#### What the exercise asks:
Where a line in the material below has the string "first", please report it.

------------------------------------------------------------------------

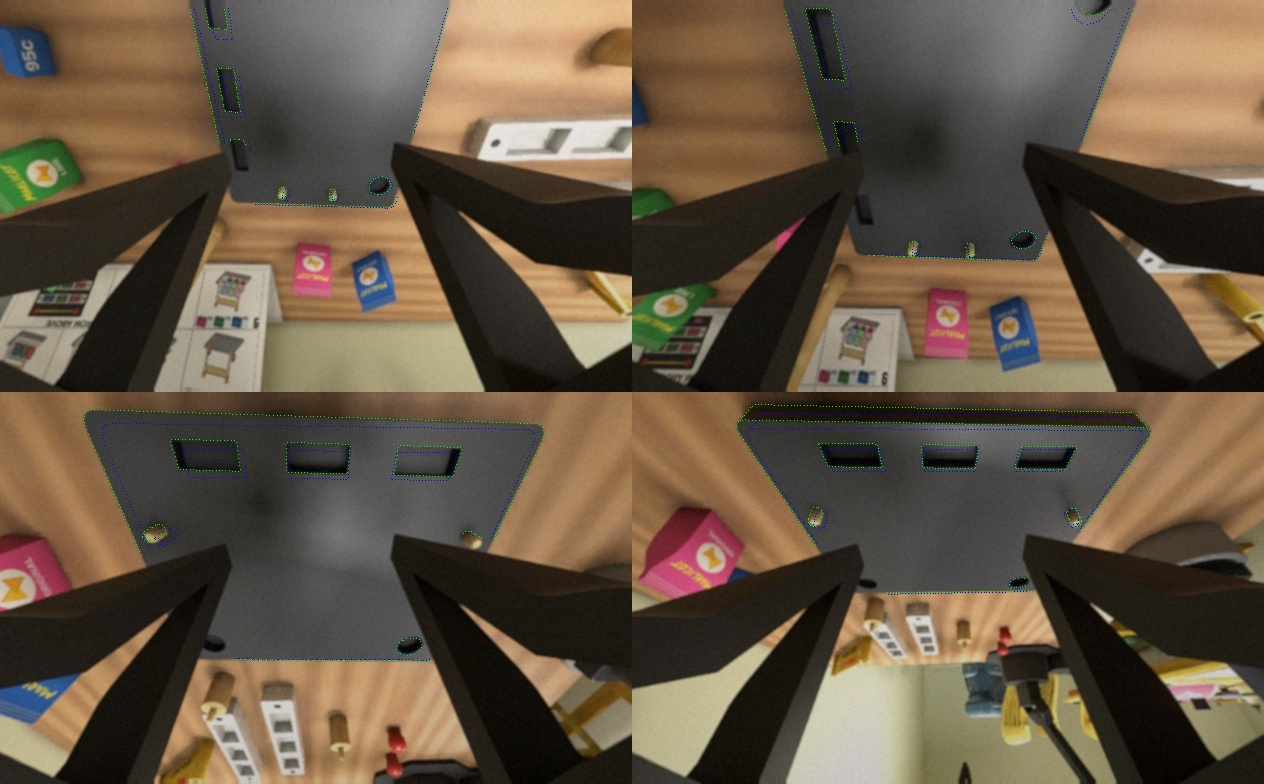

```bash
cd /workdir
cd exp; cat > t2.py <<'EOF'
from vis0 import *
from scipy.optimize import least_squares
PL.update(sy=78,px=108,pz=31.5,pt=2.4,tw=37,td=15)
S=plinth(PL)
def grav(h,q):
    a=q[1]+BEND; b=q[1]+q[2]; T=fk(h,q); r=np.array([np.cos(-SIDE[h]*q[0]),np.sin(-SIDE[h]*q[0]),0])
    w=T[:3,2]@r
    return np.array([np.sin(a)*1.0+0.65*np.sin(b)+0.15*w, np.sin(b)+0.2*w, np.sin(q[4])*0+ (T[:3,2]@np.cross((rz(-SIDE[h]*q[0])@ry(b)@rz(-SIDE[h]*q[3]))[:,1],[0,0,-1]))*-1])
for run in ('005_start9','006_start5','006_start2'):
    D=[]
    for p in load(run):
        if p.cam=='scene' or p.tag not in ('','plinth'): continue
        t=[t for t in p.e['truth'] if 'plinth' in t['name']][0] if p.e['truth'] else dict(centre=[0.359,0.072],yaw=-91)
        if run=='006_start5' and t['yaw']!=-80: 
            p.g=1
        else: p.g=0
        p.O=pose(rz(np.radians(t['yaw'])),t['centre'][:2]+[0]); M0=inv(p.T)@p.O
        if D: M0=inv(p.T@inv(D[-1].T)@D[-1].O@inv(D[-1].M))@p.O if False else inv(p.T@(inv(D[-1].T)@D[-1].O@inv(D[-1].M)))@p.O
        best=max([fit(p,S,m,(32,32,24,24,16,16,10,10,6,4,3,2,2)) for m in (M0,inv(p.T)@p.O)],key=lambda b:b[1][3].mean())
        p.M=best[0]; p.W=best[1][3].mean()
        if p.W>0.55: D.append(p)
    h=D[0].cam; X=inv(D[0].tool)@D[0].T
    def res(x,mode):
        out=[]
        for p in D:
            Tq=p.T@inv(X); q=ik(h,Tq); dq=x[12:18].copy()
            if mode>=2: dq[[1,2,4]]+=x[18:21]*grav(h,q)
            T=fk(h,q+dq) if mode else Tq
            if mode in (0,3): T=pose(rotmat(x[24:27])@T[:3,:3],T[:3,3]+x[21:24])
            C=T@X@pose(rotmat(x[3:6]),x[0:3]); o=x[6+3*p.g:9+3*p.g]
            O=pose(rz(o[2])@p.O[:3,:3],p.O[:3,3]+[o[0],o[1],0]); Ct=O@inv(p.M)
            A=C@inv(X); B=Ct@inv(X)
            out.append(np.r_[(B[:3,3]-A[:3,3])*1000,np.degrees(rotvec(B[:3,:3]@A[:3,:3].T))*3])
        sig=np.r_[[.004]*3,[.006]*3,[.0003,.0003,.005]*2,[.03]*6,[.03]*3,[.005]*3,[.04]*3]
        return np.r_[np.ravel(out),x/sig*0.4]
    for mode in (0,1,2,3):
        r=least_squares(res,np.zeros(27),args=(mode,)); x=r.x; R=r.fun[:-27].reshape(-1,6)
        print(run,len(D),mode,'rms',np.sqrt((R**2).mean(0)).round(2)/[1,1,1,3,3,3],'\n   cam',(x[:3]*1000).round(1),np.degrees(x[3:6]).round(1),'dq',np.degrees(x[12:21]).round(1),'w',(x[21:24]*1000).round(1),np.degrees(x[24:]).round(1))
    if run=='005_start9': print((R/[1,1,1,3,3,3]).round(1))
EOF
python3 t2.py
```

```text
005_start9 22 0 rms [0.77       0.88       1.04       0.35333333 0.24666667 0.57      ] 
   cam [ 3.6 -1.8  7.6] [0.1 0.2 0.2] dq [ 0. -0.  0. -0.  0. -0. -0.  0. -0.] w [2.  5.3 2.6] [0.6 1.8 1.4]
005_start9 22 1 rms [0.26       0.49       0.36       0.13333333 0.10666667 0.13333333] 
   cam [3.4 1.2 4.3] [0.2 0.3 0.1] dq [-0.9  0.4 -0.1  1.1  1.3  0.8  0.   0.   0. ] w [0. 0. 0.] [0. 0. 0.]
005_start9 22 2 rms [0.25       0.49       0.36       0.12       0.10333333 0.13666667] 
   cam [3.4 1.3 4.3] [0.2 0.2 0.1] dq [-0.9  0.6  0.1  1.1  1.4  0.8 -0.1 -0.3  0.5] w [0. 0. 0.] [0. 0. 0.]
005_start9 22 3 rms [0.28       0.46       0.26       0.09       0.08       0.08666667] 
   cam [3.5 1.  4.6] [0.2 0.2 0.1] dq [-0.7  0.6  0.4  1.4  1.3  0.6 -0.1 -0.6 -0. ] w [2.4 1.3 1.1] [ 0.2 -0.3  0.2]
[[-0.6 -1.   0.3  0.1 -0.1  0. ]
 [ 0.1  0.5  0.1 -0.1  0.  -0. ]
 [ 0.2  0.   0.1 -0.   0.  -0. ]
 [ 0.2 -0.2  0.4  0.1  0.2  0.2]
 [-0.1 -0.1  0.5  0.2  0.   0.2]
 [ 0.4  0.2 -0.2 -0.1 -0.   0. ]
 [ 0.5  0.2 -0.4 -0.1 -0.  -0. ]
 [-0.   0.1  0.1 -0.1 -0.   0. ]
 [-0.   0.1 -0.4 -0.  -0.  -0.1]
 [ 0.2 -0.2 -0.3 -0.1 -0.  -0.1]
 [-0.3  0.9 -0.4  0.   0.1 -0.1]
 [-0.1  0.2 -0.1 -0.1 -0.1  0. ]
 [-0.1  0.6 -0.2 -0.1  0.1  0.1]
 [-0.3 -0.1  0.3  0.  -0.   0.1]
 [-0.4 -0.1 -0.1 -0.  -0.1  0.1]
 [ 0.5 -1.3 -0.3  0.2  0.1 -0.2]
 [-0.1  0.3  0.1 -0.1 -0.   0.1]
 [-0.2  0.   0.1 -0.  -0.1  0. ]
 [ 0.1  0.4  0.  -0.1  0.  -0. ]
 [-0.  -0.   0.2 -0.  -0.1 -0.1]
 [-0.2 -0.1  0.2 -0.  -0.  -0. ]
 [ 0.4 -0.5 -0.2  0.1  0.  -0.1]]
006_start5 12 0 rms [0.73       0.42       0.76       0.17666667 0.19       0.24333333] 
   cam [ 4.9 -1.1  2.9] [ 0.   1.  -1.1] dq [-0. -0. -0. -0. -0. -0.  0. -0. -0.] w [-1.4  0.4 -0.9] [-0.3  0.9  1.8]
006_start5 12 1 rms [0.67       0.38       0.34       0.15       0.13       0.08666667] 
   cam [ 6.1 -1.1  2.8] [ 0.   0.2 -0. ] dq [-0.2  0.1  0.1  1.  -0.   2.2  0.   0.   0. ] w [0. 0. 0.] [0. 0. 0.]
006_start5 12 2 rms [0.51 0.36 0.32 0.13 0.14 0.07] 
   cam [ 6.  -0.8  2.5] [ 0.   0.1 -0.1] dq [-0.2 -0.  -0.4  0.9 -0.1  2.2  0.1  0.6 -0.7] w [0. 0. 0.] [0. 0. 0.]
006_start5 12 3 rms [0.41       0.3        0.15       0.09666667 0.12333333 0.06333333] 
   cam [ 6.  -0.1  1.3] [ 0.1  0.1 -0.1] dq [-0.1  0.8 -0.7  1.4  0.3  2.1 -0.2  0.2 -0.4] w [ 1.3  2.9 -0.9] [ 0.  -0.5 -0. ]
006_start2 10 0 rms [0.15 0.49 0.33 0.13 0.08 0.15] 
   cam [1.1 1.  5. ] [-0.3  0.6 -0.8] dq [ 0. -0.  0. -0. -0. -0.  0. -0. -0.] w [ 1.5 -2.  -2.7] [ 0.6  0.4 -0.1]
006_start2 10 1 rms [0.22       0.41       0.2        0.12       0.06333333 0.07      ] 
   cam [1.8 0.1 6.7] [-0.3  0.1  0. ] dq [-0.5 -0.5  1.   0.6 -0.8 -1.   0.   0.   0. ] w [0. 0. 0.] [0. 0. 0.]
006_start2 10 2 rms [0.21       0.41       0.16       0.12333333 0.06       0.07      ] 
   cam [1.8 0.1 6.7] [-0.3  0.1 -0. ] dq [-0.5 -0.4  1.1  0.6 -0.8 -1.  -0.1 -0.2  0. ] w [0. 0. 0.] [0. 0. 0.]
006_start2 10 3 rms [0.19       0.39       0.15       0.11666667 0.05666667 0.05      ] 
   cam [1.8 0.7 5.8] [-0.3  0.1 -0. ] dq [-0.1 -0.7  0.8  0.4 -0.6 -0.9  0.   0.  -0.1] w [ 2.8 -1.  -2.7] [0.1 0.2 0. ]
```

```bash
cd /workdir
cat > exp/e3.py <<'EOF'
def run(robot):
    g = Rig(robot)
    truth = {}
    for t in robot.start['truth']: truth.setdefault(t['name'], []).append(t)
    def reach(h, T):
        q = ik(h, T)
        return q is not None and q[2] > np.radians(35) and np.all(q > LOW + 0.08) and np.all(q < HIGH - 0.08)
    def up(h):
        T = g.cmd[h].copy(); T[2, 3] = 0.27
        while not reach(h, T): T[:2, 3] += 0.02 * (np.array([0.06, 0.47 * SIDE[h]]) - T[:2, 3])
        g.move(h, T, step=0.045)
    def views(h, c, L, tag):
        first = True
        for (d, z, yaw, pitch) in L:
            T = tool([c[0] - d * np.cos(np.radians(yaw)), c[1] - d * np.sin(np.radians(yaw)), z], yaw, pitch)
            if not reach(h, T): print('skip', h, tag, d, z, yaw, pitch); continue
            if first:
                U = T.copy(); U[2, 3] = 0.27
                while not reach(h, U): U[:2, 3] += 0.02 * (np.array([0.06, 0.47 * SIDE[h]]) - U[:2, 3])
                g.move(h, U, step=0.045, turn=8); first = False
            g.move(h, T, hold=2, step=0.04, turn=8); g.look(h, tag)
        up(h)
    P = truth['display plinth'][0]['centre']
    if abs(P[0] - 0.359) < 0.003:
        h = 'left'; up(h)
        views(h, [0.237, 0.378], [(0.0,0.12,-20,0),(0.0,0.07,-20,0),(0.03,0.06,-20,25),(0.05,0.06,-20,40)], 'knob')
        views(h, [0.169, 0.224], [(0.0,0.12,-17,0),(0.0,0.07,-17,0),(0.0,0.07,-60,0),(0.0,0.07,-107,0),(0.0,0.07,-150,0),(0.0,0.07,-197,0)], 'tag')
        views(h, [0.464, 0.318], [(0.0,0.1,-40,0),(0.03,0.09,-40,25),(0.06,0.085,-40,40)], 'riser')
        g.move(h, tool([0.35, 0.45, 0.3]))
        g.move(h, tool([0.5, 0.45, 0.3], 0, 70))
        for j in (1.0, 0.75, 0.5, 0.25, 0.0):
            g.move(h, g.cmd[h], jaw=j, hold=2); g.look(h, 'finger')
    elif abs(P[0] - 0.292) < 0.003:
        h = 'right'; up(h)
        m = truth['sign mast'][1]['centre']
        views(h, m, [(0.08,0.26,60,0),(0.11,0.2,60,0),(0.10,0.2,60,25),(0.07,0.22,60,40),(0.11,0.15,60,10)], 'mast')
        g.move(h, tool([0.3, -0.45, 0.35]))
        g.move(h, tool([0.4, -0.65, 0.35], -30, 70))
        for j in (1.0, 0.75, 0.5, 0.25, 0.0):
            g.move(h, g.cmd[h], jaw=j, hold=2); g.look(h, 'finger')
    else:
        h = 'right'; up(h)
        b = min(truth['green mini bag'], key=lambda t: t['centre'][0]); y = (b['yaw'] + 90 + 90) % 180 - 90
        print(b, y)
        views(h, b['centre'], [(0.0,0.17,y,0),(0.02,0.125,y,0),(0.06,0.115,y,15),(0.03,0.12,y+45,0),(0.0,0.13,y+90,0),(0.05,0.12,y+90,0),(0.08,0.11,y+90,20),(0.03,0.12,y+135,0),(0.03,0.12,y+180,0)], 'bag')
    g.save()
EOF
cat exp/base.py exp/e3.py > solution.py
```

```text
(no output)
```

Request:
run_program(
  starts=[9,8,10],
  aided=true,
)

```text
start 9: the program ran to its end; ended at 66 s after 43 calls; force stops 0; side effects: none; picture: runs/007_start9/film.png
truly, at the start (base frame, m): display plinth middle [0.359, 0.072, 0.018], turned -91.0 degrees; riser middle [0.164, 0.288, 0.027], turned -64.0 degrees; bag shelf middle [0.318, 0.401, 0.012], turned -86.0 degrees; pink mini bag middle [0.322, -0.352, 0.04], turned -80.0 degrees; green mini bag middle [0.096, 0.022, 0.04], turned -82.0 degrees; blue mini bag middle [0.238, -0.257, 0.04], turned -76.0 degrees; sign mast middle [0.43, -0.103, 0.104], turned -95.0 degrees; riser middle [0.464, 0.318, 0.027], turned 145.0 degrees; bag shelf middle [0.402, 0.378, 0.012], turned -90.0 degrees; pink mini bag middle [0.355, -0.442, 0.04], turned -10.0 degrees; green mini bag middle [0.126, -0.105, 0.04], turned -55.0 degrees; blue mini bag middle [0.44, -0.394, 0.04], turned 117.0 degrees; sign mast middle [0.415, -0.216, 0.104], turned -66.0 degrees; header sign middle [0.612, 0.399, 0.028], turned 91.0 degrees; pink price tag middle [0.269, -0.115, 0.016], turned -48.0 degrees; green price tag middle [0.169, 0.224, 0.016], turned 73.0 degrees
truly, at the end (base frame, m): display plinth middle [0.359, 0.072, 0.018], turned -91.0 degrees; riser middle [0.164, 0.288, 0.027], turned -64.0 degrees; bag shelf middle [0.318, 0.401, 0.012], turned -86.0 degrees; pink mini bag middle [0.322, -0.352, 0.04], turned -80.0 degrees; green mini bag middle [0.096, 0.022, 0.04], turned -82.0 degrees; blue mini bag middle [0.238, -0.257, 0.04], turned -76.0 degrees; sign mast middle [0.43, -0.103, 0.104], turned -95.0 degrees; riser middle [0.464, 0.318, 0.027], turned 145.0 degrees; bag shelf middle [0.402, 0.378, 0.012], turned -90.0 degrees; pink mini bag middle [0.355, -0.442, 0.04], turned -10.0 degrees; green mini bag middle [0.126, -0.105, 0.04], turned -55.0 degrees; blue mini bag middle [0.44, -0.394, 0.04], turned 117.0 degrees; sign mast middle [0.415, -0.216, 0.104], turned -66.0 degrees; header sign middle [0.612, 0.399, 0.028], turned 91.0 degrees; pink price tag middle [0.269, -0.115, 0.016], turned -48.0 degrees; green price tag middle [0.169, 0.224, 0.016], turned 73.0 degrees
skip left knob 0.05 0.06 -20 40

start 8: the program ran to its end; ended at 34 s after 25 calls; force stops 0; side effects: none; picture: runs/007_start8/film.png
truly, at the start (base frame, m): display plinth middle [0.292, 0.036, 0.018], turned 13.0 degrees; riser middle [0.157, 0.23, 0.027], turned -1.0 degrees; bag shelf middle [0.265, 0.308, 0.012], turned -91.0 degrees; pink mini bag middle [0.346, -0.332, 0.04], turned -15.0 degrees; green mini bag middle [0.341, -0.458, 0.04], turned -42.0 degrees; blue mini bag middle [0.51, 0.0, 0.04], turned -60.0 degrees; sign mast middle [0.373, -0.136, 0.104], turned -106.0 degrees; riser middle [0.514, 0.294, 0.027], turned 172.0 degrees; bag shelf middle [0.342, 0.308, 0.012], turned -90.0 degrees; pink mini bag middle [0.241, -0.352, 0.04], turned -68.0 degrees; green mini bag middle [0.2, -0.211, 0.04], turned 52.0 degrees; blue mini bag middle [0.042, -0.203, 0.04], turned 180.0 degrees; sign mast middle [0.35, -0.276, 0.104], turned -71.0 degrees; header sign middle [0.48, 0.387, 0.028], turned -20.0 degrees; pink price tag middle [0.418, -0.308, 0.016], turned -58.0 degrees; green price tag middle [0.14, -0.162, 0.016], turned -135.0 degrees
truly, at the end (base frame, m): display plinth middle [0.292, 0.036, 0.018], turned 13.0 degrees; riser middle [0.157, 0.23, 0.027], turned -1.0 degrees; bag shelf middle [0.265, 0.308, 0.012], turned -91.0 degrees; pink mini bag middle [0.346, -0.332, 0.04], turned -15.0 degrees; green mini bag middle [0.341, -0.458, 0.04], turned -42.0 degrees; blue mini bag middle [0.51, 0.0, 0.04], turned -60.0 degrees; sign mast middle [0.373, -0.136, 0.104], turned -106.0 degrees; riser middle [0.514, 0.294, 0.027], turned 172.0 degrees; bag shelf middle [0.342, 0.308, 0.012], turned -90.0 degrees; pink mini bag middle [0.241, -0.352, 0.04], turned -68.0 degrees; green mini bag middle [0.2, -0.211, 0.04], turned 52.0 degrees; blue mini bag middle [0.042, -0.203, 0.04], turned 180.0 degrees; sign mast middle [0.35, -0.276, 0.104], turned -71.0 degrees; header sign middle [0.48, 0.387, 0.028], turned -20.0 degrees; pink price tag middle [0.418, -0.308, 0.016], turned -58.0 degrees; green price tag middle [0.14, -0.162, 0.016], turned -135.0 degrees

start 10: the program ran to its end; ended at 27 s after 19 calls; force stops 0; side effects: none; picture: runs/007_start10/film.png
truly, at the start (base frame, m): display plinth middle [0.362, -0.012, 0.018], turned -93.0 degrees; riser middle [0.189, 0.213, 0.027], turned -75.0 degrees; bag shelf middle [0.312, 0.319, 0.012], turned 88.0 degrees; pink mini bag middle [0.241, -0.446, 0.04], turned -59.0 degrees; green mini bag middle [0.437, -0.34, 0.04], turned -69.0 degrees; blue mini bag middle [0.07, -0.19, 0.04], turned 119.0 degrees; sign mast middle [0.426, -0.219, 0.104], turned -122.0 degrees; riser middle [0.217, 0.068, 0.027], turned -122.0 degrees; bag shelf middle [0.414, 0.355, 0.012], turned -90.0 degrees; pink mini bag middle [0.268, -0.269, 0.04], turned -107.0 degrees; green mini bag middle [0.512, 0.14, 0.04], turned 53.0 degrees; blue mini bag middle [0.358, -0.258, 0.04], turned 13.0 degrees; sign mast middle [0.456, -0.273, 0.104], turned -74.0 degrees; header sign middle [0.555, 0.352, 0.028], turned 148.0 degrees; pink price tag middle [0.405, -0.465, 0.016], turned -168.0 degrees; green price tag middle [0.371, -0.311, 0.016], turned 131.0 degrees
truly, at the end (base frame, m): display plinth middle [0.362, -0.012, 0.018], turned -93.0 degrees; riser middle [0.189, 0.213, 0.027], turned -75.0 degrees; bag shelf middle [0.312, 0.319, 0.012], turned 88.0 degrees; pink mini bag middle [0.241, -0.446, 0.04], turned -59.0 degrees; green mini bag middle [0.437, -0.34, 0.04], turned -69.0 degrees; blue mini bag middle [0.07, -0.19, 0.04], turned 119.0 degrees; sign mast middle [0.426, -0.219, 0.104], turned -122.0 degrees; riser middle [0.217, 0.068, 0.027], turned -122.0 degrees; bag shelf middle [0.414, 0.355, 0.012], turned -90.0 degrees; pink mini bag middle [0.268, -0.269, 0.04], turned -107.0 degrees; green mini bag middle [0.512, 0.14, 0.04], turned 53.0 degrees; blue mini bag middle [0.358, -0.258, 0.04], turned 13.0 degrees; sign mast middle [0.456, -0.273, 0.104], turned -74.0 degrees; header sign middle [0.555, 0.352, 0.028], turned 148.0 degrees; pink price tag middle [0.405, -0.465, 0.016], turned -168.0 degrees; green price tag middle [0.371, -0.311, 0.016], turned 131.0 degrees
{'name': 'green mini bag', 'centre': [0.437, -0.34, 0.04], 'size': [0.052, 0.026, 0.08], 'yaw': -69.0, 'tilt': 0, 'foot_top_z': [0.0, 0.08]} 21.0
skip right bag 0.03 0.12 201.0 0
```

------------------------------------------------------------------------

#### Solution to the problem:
        first = True
            if first:
                g.move(h, U, step=0.045, turn=8); first = False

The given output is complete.